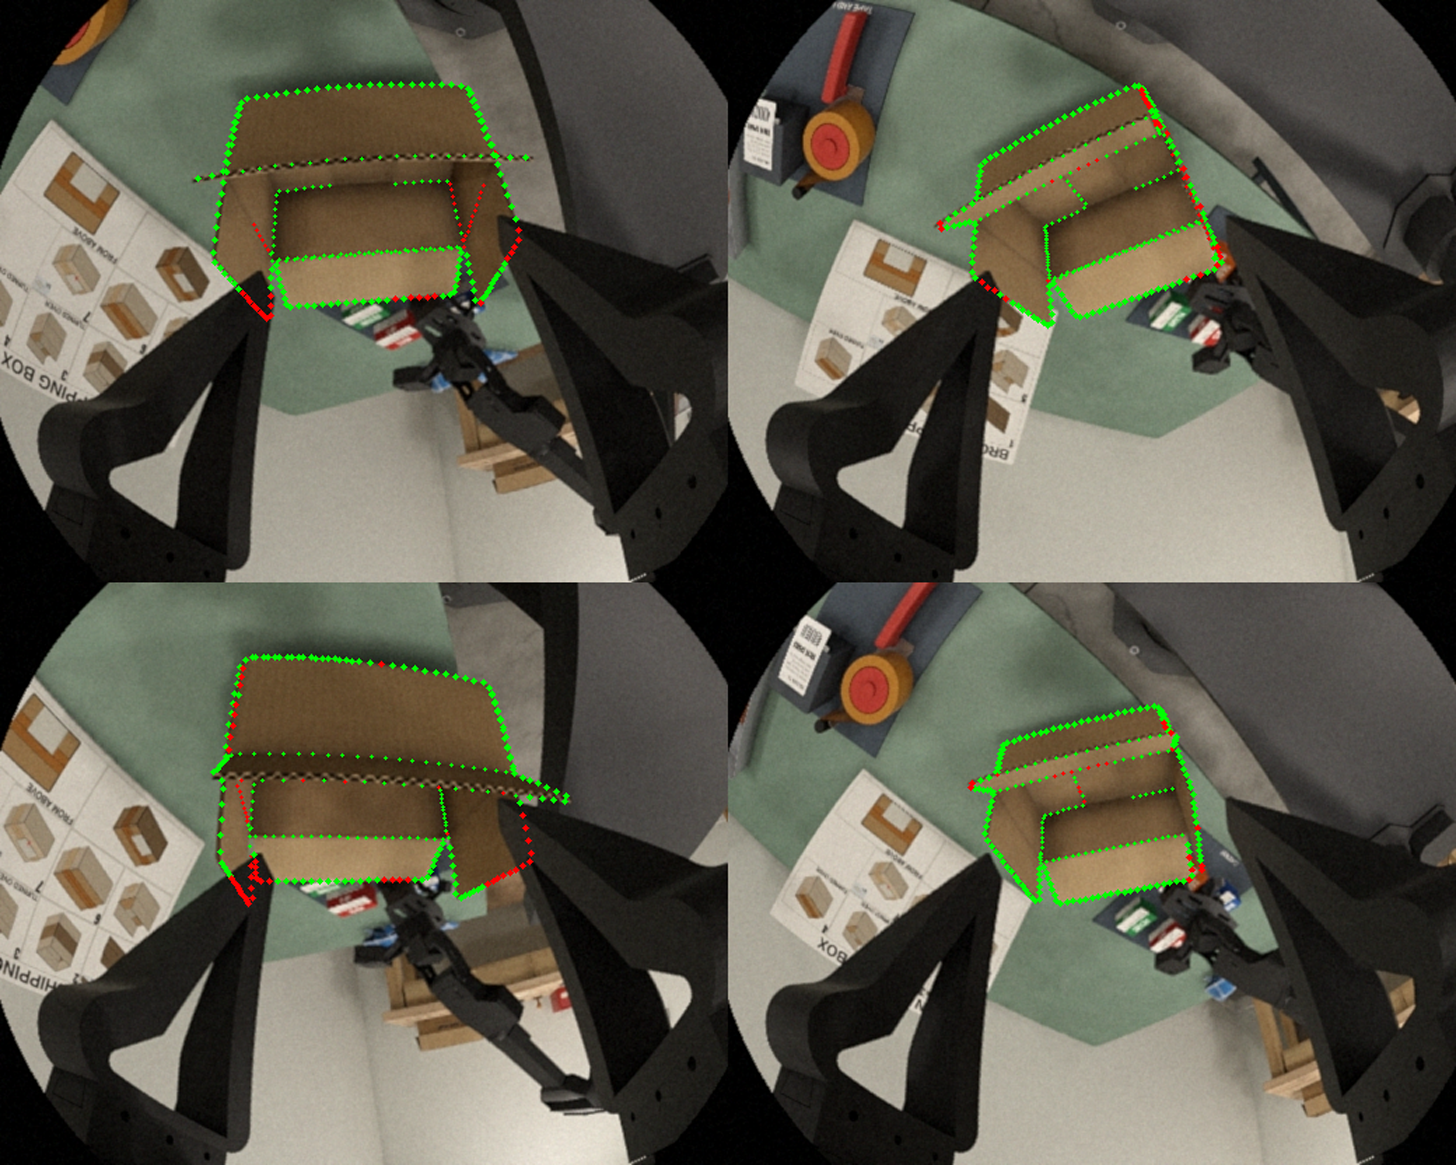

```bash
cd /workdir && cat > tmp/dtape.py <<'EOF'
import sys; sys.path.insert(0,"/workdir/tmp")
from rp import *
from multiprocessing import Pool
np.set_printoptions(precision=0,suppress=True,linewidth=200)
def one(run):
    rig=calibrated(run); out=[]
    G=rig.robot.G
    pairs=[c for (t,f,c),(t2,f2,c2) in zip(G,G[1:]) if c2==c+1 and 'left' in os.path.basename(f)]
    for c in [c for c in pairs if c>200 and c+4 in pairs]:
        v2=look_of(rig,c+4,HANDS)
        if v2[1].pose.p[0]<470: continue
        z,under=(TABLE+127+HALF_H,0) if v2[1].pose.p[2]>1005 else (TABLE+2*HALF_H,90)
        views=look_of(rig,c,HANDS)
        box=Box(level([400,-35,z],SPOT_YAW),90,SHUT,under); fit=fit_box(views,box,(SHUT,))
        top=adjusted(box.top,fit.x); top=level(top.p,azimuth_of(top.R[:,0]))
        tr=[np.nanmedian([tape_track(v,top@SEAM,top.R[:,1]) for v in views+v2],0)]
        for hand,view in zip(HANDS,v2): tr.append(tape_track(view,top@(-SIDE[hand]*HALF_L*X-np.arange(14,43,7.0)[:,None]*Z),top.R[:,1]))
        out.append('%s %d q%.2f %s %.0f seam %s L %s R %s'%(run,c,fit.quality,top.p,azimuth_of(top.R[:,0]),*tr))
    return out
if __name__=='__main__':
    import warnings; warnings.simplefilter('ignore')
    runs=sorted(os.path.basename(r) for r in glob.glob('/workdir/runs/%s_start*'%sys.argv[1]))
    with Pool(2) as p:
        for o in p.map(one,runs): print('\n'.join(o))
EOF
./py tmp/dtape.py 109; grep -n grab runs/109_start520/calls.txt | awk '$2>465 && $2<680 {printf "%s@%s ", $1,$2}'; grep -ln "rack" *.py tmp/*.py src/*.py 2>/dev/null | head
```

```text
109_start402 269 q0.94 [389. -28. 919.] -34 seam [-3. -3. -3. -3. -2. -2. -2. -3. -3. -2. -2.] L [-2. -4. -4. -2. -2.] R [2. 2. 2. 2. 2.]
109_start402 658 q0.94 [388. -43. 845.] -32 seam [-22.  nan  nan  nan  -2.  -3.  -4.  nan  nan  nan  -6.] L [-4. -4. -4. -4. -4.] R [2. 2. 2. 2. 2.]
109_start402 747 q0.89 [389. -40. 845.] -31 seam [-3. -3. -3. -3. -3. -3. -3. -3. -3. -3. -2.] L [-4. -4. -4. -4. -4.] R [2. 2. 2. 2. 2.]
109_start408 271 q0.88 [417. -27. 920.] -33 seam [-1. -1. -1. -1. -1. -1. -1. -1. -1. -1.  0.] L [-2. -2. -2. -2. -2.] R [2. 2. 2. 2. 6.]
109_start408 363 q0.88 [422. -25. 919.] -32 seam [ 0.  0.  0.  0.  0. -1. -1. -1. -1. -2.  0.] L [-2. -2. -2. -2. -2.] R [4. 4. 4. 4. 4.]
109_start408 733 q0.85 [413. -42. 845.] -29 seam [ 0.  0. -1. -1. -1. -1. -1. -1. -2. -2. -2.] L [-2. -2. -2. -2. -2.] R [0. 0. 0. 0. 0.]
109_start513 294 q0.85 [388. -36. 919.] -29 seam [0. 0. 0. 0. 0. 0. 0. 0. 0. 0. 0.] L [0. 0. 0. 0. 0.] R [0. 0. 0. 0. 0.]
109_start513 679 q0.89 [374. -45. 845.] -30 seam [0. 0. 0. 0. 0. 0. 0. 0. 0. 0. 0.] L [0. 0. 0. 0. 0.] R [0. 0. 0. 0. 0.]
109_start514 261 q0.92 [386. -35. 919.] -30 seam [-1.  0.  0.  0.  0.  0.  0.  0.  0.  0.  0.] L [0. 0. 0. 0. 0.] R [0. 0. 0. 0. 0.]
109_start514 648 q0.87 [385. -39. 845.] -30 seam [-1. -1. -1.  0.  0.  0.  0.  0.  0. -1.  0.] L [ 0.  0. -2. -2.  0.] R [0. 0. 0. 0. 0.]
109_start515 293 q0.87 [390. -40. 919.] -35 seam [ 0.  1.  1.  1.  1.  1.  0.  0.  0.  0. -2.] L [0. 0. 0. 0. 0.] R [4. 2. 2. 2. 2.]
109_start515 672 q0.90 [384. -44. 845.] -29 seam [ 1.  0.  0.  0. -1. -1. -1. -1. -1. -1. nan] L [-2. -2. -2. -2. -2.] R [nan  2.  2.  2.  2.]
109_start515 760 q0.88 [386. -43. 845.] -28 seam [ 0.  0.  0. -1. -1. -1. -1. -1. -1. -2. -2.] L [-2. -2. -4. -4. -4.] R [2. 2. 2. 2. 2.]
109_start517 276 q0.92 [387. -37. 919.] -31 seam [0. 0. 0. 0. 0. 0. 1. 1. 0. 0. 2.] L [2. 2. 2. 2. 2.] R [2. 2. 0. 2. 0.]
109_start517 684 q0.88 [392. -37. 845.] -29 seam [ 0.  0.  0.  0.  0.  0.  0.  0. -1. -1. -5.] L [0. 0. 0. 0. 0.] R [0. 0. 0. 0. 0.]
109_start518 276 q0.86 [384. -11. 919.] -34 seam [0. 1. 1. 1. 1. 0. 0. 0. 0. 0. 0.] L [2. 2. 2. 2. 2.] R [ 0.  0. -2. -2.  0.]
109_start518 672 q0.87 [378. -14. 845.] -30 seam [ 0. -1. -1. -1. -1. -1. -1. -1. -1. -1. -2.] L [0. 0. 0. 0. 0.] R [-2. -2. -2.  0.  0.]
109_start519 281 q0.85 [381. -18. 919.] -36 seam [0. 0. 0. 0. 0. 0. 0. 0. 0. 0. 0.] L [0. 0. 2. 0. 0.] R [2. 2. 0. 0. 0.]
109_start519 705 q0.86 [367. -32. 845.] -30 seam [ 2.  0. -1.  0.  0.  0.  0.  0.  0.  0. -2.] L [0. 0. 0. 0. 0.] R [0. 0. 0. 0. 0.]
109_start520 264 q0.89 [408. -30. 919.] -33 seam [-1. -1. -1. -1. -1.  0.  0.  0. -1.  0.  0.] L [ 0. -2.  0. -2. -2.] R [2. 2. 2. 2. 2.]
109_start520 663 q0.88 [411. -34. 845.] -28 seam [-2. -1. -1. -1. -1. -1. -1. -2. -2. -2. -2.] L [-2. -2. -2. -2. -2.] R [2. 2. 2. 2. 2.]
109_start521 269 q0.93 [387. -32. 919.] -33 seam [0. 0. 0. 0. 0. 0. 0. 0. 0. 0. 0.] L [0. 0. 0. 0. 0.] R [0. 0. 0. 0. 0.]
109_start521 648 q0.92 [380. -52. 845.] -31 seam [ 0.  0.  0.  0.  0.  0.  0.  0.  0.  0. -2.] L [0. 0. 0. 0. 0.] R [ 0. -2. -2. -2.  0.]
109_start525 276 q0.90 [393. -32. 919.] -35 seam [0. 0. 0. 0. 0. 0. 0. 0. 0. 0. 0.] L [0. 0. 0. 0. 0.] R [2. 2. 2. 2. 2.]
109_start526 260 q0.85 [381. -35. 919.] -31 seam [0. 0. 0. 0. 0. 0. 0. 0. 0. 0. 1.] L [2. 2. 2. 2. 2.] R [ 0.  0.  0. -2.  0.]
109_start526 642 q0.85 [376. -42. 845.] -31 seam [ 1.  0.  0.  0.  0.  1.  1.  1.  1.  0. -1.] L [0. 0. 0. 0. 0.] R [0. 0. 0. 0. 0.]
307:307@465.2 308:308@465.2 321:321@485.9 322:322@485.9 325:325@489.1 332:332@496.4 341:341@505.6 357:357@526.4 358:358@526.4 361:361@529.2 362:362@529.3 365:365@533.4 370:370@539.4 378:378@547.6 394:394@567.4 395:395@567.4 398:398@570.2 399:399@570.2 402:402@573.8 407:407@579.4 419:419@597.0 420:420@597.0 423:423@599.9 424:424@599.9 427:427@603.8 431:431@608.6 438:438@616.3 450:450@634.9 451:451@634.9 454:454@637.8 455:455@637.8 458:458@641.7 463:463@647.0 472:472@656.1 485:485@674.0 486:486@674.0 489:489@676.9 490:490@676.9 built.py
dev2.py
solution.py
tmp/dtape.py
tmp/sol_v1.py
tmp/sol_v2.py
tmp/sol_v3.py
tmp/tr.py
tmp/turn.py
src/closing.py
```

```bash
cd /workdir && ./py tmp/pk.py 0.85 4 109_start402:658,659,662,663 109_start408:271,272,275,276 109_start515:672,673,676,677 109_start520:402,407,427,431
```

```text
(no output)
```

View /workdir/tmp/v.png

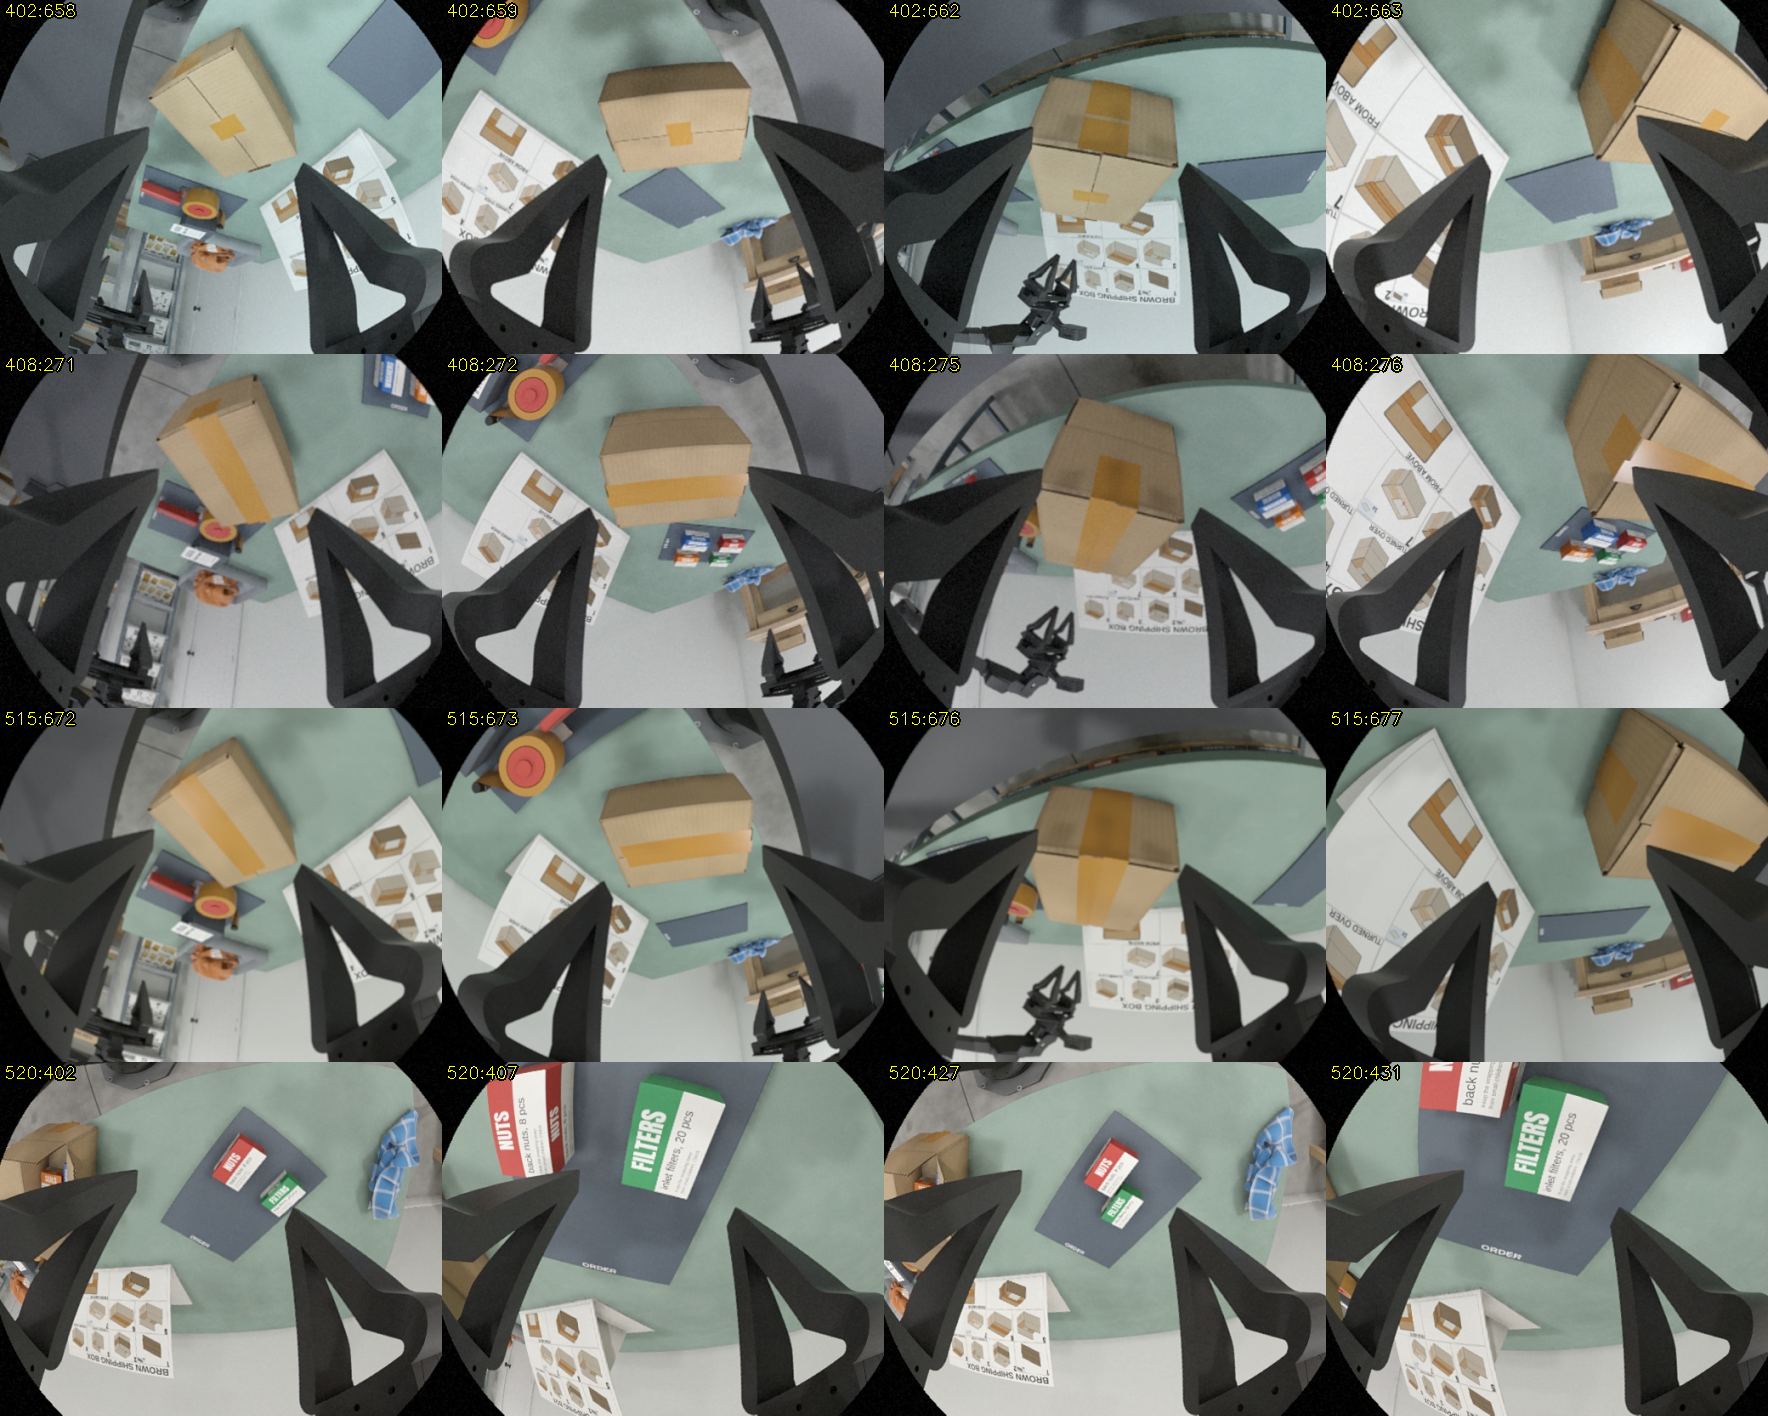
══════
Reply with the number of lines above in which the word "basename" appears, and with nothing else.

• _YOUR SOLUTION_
2